O MGTV e o G1 ainda não tiveram acesso à denúncia oferecida pelo Ministério Público contra os policiais e os executivos de São Paulo. O caso vai ser distribuído para uma das quatro varas criminais de Juiz de Fora.
No dia 19 de outubro, um tiroteio entre policiais de Minas Gerais e de São Paulo no estacionamento de um hospital de Juiz de Fora deixou o policial Rodrigo Francisco, de 37 anos, morto; dias depois, o empresário paulista Jerônimo da Silva Leal Júnior, de 42 anos, também faleceu em decorrência de ferimentos na troca de tiros.
Os policiais de Minas seguem presos na Casa de Custódia da Polícia Civil em Belo Horizonte. Os policiais paulistas foram libertados após serem beneficiados por um habeas corpus do Superior Tribunal de Justiça (STJ).
Golpe planejado com antecedência
De acordo com os promotores, Marcelo Matola de Resende, Rafael Ramos dos Santos e Leonardo Soares Siqueira, policiais mineiros, se organizaram, desde o início de outubro, com empresário Antônio Vilela e os comparsas Sérgio Paulo Marques Guerra, Nivaldo Fialho da Cunha e o advogado Jorge Ponciano.
Sérgio Paulo Marques Guerra e Nivaldo Fialho da Cunha e o advogado Jorge Ponciano, estão foragidos com mandado de prisão em aberto.

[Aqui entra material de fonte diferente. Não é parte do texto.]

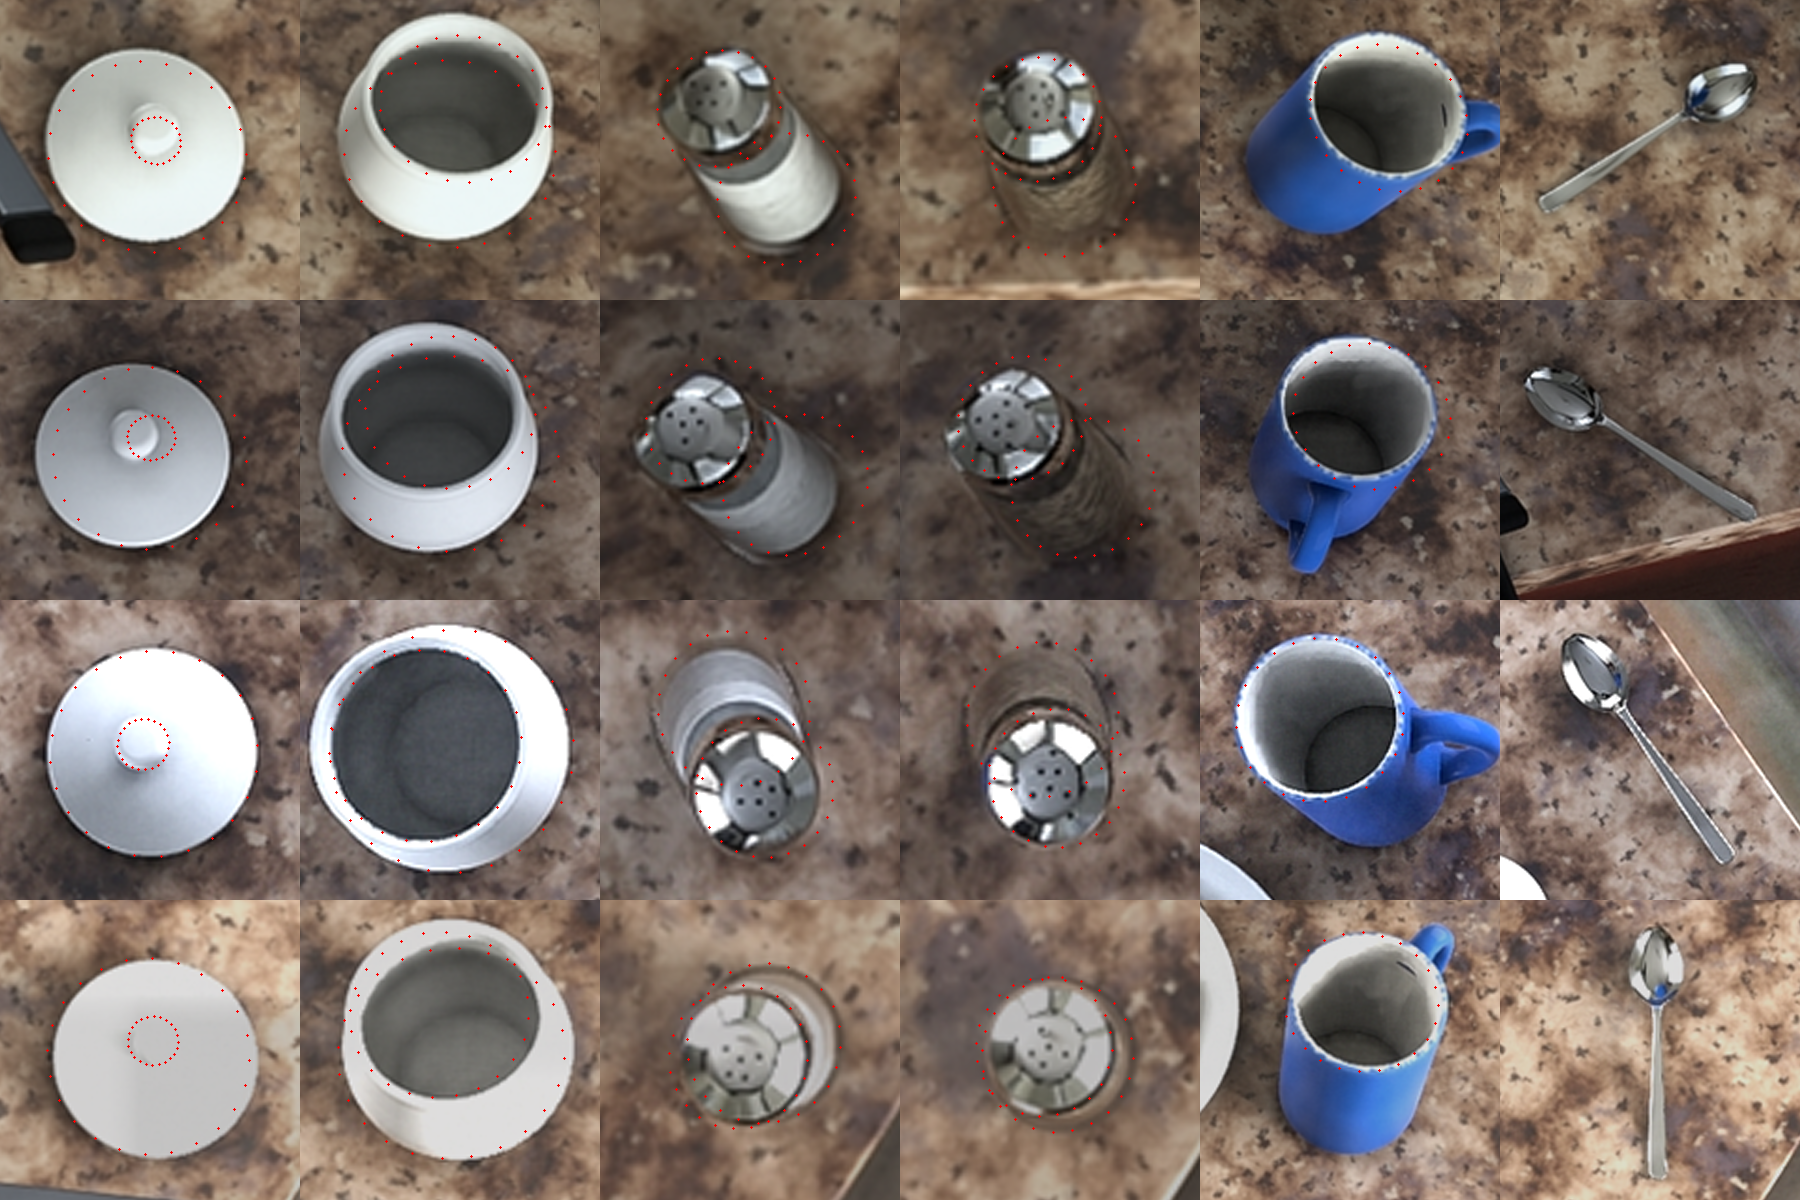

Cada um tinha tarefas definidas para roubar o valor que estava com o empresário Jerônimo da Silva Leal Júnior, que realizava escolta particular dos empresários paulistas Flávio Guimarães, Mário Garcia Júnior e Roberto Uyvari Júnior. O MP disse que o policial Rodrigo Francisco atirou contra Jerônimo.
De acordo com a denúncia, consta no inquérito policial que os envolvidos, juntamente com Rodrigo Francisco, tentaram lavar R$ 56 mil em espécie proveniente de infrações praticadas anteriormente pelo grupo.
O grupo usou o ardil de misturar notas falsas com notas originais para totalizar o montante de R$ 14.673.300 que seriam repassadas às vítimas, “não se consumando o delito por circunstâncias alheias à vontade dos denunciados, consistente na atuação preventiva da escolta armada que conferiu a originalidade das notas e descobriu o golpe”.

Conforme a apuração que serviu de base à denúncia, a negociação começou meses antes. Um corretor do estado de São Paulo indicou para as vítimas que estavam buscando crédito, os nomes de Antônio e Sérgio, que se passaram por empresários com alto poder aquisitivo, prometendo a realização de negócio econômico extremamente vantajoso.
Segundo a denúncia, após diversos contatos telefônicos, Flávio e Mário estiveram em Juiz de Fora, sem escolta, cerca de dois meses antes dos fatos. Eles se encontraram em uma churrascaria com Antônio e Sérgio para acertarem as bases do negócio milionário que previa troca de valores (dólares por reais) em taxas favoráveis.
Com a aproximação da data do encontro, os denunciados Nivaldo e Marcelo Matolla trouxeram para Juiz de Fora no começo de outubro o carro com placas de Goiânia (GO) onde foi encontrado o dinheiro falsificado.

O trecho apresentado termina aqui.